Главой совделегации был член ЦК ВКП(б) и генсек Союза писателей СССР А. А. Фадеев. Французы такую встречу организовали в подвальном, непрослушиваемом помещении дворца Плейель. На ней, по словам Фаста, Фадеев (он был с переводчиком) на все вопросы и аргументы Фаста тупо твердил одно: «В СССР никакого антисемитизма нет».

Об этой встрече есть и еще одно свидетельство. Делегат Парижского конгресса Илья Эренбург, рассказавший в мемуарах о своем тогдашнем отчаянном состоянии (со всех сторон его спрашивали, что происходит с евреями в СССР, а он ничего не мог сказать, даже если спрашивали Арагон и Эльза Триоле[994]), в заключение привел многозначительную сцену:

«„Как вы провели последний вечер в Париже?“ — спросил меня А. А. Фадеев. Я ответил, что был со старыми друзьями. Он сказал: „А меня замучил Фаст — хотел, чтобы я все ему объяснил… Эх, Илья Григорьевич!.. Он оборвал себя: — Давайте лучше выпьем коньяку“…»[995].

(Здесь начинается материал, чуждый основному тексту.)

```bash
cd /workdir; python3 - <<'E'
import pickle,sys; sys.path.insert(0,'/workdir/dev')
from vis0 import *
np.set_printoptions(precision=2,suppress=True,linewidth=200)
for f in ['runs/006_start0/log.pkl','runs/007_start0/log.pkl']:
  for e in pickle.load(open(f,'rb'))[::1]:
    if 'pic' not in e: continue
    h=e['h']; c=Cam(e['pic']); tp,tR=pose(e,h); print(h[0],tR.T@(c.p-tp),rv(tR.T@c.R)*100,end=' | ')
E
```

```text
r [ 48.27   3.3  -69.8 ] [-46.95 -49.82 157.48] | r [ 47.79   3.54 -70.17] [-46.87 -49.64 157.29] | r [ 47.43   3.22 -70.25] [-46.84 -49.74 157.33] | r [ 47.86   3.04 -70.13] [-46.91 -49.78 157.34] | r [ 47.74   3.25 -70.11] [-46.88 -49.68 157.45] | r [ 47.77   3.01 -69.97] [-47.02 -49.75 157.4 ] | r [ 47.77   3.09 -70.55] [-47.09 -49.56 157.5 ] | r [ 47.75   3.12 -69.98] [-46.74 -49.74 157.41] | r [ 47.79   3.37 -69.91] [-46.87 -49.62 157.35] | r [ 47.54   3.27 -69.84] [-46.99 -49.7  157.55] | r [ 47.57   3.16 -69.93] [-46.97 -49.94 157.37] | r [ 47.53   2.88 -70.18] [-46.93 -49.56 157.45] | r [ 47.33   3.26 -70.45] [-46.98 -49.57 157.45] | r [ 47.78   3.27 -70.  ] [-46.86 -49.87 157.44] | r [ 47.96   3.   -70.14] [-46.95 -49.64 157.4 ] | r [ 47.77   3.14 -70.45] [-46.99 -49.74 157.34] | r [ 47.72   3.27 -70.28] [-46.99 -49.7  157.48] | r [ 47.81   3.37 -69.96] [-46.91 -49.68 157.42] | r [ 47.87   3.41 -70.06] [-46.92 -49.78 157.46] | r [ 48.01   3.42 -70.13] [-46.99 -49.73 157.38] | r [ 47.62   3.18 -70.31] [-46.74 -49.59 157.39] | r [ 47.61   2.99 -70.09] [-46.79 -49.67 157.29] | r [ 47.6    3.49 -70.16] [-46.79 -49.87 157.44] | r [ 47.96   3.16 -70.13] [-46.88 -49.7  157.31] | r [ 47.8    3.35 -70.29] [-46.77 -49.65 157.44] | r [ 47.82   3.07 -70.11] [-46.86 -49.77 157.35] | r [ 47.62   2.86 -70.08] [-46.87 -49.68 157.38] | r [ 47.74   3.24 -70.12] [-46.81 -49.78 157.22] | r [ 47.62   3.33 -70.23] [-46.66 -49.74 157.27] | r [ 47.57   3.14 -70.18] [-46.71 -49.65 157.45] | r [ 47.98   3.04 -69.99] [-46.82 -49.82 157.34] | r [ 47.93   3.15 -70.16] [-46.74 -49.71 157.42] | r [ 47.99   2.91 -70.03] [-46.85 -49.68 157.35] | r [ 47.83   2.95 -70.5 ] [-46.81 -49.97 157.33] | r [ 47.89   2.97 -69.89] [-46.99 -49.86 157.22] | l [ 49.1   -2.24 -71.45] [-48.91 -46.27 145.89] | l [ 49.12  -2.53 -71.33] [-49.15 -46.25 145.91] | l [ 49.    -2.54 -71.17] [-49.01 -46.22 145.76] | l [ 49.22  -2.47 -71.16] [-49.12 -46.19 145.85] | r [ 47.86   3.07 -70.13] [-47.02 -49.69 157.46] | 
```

Пожалуй, на этом можно бы и закончить…

Но всякий раз, когда сталкиваешься с неадекватностью нападок иных советских евреев на Эренбурга (увы, в той или иной степени все деятели нашей культуры, работавшие при Сталине, уязвимы), хочется понять: почему? Лилианна Лунгина в фильме «Подстрочник» производила впечатление человека интеллигентного и понимающего людей. Потому так трудно было объяснить себе ее вырезанный из фильма антиэренбурговский запал… Большинство поставленных киносценариев ее мужа, драматурга Семена Лунгина, было написано совместно со сверстником и другом Ильей («Элькой») Нусиновым, отец которого — видный еврейский и русский литературовед, критик-марксист, активист ЕАК Исаак Нусинов — был арестован в 1948 году и умер в ходе следствия в 1950-м. Когда участников ЕАК реабилитировали, Илья Нусинов начал печататься. С Нусиновым-старшим Эренбург был знаком по работе в ЕАК[996]. Его имя не встречается в мемуарах Эренбурга, но один пассаж о марксистах-вульгаризаторах там убийственно иллюстрируется фразами из двух статей неназванного автора (про Дон Кихота, которого пролетариат бросает в мусорную яму истории, и про Гамлетов, которые бесполезны массе)[997]. Автором их был Исаак Нусинов, и мне эти анонимные цитаты о многом говорят. Но предвзятость Нусинова-младшего («Выжил? Значит, предатель»), которую Лунгины могли «по дружбе» с ним разделять, никак не объясняют. А это — моя единственная версия пылкости антиэренбурговского «проаргументированного» выпада Лилианны Лунгиной. Другой не имею.